As far as the chemotherapy, the problem was that it was circulating through his system and not able to target the tumour in the brain stem enough.

Jonah and his mother Charlotte are now off to London, England to try a different approach called Convection Enhanced Delivery (CED), which uses robots to insert four catheters directly into the tumour to deliver the doses of chemotherapy.

“The chemo goes into the tumour in a much higher concentration, and it doesn’t affect the rest of his body nearly as much,” Cleon says.

This process will last eight months. His surgery is slated for Sept. 27 and he will receive his first CED treatment and stay the month until his second.
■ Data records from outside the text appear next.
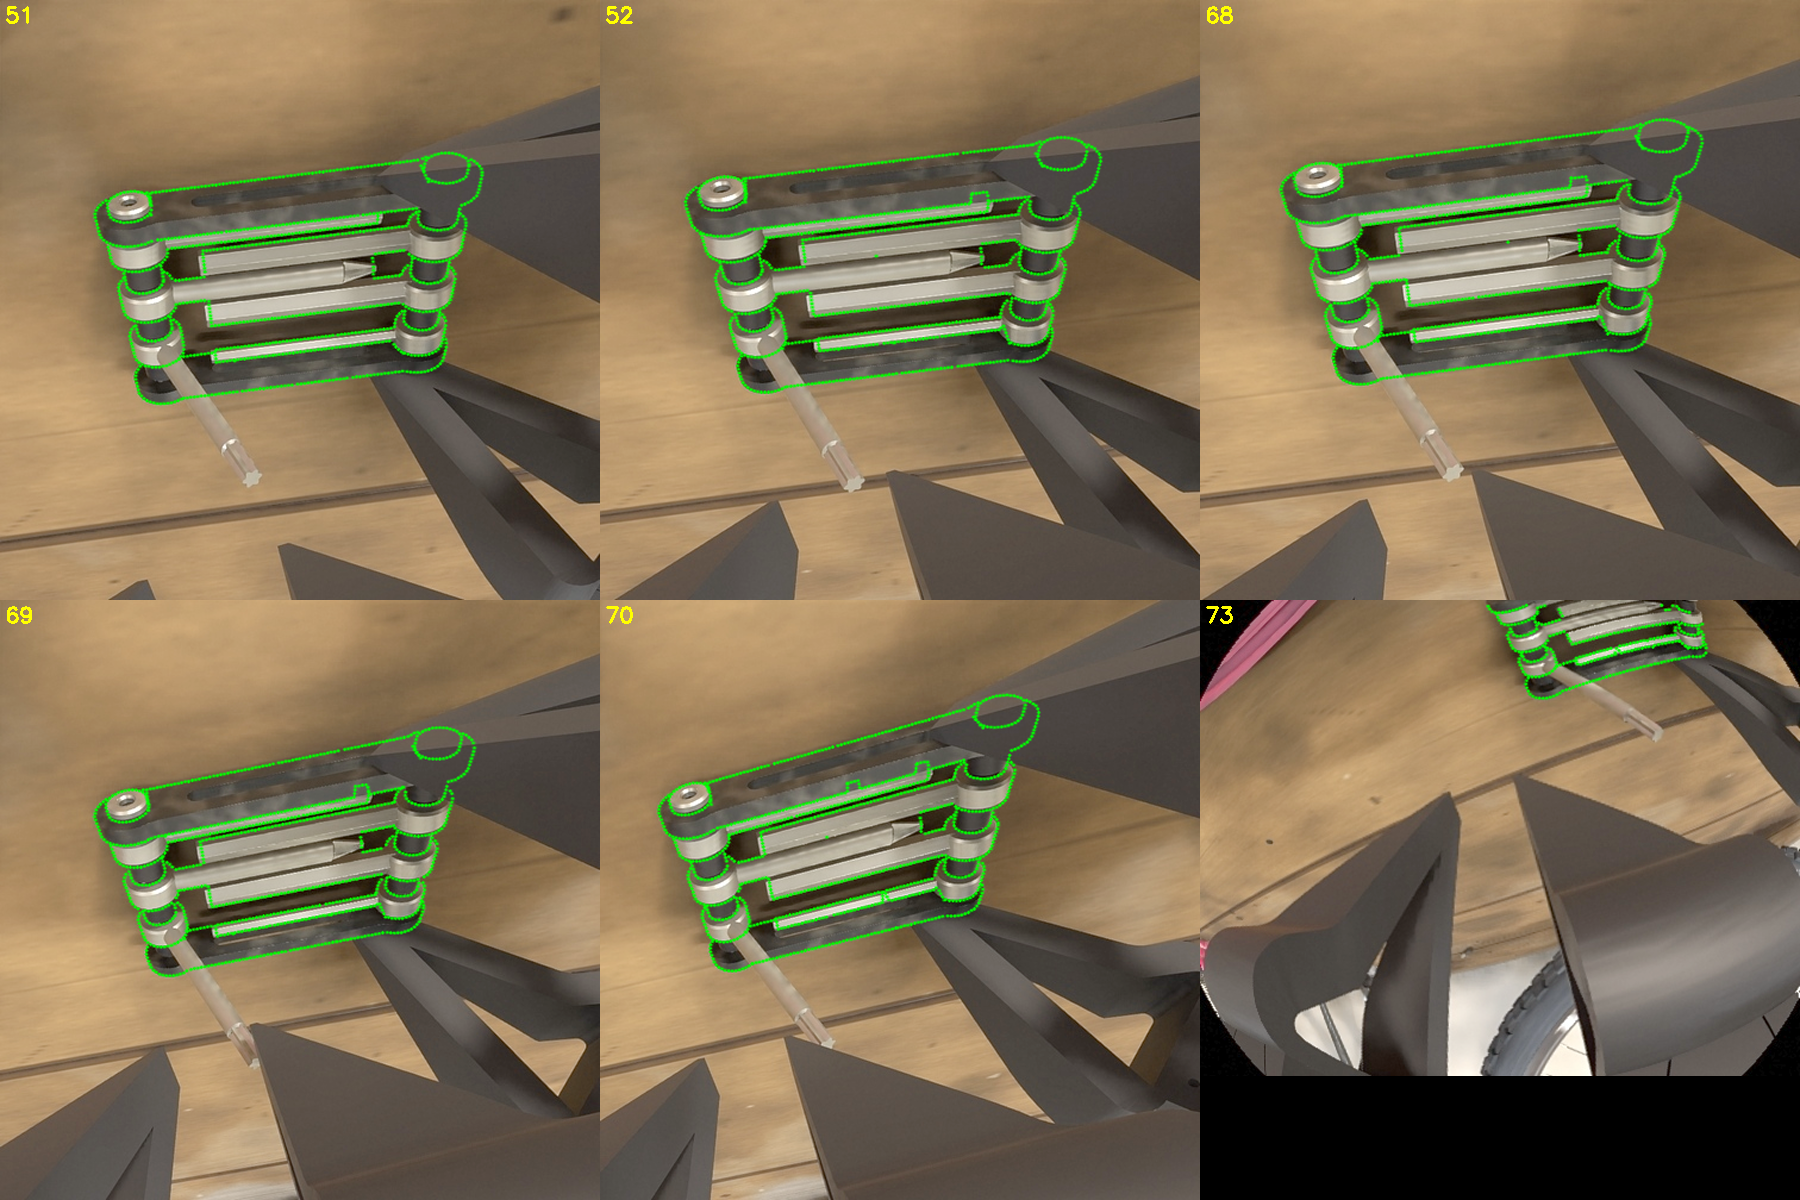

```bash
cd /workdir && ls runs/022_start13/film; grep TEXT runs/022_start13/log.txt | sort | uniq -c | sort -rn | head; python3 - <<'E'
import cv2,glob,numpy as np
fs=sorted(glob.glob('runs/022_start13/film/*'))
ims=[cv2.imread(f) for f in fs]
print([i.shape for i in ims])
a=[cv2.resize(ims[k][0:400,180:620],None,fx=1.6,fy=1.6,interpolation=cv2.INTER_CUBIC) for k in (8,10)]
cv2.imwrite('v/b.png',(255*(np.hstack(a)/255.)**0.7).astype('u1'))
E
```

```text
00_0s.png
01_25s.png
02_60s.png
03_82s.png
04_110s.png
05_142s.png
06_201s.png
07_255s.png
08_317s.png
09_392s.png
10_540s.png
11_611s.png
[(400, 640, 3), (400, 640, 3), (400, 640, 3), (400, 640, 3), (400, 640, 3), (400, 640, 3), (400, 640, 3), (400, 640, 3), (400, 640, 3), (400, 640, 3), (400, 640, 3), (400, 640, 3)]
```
From then on, he will be going back and forth between Canada and the United Kingdom for treatments.

Jonah had been planning to start his education in software engineering at the University of Victoria, but he has had to put these plans on hold for now. If everything goes perfectly, it is possible, his father says, that Jonah could start his education in the spring semester, with breaks to take trips to London for the treatment.

“He’s been really positive,” Cleon says. “He’s always been a very quiet guy. He’s taking this as another challenge.”

As the procedure is not covered by the health care system in Canada, it will cost an estimated $350,000.

If all of this has come as a shock to the Shankar family, the support they have received has helped buffer them through the ups and downs. Cleon is grateful for the help from the Children’s Hospital and Ronald McDonald House.

“They look after the child, but they look after you as well,” he says.

Closer to home, Cleon says his hometown of Campbell River has been generous, including Cameryn’s Cause. Already, the community has raised more than $100,000. Earlier this week, the total stood at $92,000 but grew to almost $104,000 by press time.

“The whole community has just been incredibly supportive,” he says.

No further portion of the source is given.